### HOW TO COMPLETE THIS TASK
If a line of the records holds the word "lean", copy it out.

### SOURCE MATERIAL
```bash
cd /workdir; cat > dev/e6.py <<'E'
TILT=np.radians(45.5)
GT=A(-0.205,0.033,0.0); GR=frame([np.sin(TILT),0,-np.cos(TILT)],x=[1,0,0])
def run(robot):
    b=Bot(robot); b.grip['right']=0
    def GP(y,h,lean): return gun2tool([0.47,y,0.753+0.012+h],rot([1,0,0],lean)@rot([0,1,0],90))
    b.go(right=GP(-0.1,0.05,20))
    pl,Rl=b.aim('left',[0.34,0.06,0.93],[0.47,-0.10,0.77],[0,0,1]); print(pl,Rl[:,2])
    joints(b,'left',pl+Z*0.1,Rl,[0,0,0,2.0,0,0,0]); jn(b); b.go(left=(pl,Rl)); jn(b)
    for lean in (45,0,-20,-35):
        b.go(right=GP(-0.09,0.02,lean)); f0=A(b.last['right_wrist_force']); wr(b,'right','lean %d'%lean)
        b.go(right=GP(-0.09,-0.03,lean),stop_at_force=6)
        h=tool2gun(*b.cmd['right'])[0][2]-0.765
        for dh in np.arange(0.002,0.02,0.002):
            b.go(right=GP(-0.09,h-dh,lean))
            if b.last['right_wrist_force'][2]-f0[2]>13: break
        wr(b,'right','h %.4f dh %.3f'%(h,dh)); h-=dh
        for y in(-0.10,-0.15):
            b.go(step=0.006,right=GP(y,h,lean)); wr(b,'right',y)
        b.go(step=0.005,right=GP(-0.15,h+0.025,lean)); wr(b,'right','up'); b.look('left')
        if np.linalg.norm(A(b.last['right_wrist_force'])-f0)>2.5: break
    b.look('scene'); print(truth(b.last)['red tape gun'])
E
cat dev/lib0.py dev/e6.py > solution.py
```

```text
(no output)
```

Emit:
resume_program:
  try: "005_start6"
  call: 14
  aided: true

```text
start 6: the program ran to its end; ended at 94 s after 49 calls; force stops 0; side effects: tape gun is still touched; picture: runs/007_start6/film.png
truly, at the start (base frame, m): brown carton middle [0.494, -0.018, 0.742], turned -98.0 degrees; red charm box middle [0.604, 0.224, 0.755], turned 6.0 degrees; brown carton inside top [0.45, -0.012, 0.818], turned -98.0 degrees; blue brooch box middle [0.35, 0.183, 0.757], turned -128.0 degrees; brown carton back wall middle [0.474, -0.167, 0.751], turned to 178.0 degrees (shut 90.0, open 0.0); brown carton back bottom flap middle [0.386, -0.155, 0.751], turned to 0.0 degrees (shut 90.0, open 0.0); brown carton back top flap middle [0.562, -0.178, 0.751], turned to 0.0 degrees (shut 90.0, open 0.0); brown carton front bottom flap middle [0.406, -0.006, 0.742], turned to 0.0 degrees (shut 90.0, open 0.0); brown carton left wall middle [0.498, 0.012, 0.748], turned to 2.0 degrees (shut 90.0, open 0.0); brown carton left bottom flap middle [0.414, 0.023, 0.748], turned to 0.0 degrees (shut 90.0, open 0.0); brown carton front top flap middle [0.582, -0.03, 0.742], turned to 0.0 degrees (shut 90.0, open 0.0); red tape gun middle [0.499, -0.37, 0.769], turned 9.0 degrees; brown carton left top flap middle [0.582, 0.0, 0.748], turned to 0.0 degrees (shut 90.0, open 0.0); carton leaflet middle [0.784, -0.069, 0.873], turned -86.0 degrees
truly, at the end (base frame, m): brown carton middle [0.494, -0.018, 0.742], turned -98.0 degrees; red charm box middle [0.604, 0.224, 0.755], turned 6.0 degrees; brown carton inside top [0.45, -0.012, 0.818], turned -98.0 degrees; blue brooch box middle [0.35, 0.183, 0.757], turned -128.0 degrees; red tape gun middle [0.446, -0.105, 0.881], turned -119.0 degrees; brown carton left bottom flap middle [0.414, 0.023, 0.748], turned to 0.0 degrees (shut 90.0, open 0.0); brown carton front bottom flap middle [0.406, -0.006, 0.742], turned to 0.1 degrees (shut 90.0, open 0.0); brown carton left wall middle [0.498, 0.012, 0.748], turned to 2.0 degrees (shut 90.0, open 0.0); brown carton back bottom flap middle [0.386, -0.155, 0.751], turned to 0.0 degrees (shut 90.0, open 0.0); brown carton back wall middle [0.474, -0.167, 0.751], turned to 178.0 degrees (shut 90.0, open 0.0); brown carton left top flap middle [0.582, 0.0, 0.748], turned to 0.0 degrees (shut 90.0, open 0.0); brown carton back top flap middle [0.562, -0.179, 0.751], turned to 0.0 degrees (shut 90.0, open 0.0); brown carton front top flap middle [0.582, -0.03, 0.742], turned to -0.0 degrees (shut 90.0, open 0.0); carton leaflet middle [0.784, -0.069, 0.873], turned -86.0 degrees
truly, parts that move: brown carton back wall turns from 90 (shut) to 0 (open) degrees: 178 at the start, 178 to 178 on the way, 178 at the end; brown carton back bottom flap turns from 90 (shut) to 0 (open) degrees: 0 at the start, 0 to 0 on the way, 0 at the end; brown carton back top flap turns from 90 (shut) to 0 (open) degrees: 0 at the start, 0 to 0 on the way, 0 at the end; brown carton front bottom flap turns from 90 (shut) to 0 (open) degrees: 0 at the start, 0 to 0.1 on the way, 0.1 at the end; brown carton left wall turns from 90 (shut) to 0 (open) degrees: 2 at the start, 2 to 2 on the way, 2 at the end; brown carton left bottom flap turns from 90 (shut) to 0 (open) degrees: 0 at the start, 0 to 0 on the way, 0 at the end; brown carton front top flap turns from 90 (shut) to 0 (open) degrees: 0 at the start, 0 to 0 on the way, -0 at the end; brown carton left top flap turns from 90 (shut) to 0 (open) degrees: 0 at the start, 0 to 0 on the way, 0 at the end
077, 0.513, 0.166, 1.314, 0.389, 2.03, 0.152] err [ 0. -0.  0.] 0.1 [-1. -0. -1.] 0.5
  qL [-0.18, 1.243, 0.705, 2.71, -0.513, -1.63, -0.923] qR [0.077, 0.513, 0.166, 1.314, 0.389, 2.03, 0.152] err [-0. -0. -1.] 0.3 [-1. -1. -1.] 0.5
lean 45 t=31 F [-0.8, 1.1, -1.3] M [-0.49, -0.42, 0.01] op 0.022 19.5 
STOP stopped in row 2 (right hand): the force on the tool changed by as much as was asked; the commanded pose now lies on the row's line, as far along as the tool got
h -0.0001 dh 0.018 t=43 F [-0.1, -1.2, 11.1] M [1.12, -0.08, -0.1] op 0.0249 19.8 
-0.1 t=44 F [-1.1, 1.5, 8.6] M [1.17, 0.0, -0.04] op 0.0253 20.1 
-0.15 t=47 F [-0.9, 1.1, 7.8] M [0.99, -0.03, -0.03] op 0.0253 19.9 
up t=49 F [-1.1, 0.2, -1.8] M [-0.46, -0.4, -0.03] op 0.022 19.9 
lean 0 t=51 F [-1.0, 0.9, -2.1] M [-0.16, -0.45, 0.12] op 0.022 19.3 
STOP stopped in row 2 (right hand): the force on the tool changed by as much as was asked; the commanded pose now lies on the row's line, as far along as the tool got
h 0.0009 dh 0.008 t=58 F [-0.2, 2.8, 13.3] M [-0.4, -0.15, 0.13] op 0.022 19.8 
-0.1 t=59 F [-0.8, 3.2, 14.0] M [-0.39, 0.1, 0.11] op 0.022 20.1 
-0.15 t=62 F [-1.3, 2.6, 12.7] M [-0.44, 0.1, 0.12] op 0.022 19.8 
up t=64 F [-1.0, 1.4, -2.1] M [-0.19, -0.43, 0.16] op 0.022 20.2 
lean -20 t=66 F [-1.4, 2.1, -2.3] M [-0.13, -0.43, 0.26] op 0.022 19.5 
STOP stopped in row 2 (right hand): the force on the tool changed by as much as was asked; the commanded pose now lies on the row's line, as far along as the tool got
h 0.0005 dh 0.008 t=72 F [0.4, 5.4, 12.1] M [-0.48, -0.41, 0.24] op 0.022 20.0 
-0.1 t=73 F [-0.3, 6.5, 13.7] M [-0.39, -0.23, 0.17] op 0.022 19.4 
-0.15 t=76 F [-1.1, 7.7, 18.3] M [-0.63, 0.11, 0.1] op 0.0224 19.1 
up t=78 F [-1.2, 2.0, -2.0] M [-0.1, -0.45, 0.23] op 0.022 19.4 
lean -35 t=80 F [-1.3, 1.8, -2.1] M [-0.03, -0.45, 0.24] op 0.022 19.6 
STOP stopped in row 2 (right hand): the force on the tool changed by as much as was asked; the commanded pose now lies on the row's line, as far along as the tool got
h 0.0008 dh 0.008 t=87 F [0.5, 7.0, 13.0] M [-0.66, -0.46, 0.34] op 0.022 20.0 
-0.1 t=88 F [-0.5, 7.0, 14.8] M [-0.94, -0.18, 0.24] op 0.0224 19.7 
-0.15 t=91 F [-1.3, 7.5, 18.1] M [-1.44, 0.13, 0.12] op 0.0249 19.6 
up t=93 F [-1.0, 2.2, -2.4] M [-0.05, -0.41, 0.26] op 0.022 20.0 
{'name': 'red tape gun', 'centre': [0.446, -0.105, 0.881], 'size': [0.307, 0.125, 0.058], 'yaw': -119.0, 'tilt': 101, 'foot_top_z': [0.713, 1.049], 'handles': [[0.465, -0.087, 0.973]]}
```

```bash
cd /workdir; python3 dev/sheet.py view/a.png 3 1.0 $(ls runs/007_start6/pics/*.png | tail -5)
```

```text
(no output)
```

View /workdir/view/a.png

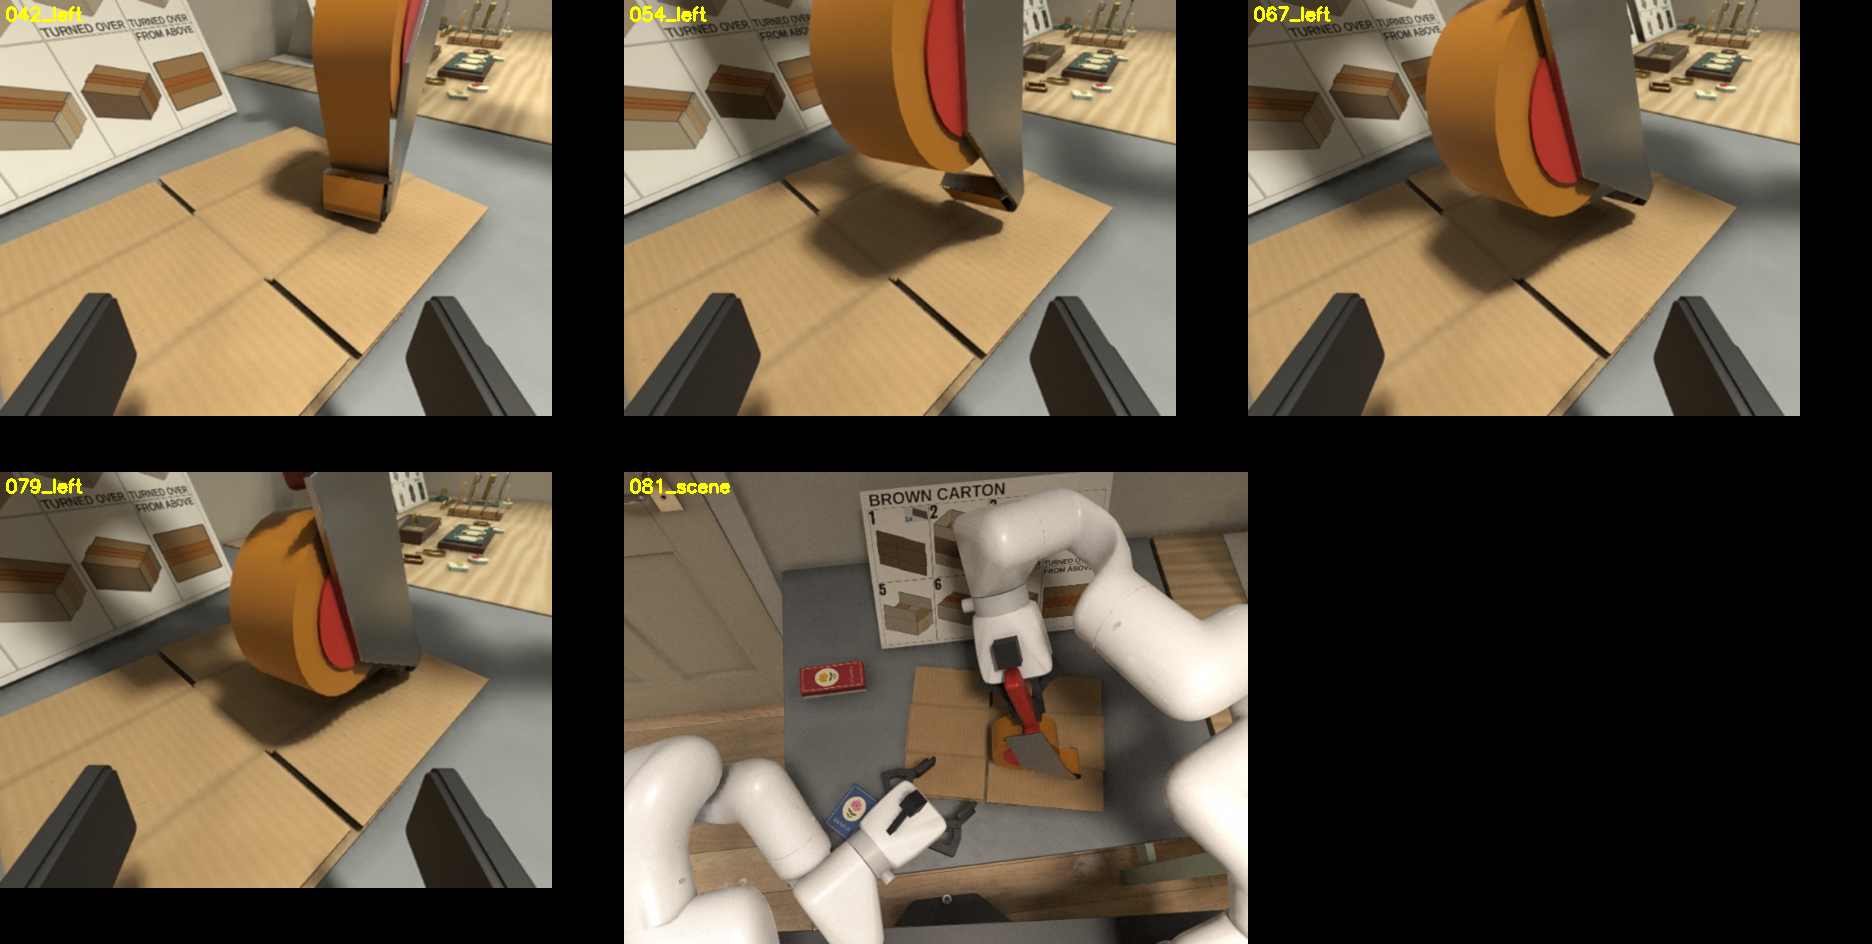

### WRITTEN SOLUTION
    def GP(y,h,lean): return gun2tool([0.47,y,0.753+0.012+h],rot([1,0,0],lean)@rot([0,1,0],90))
    for lean in (45,0,-20,-35):
        b.go(right=GP(-0.09,0.02,lean)); f0=A(b.last['right_wrist_force']); wr(b,'right','lean %d'%lean)
        b.go(right=GP(-0.09,-0.03,lean),stop_at_force=6)
            b.go(right=GP(-0.09,h-dh,lean))
            b.go(step=0.006,right=GP(y,h,lean)); wr(b,'right',y)
        b.go(step=0.005,right=GP(-0.15,h+0.025,lean)); wr(b,'right','up'); b.look('left')
lean 45 t=31 F [-0.8, 1.1, -1.3] M [-0.49, -0.42, 0.01] op 0.022 19.5 
lean 0 t=51 F [-1.0, 0.9, -2.1] M [-0.16, -0.45, 0.12] op 0.022 19.3 
lean -20 t=66 F [-1.4, 2.1, -2.3] M [-0.13, -0.43, 0.26] op 0.022 19.5 
lean -35 t=80 F [-1.3, 1.8, -2.1] M [-0.03, -0.45, 0.24] op 0.022 19.6 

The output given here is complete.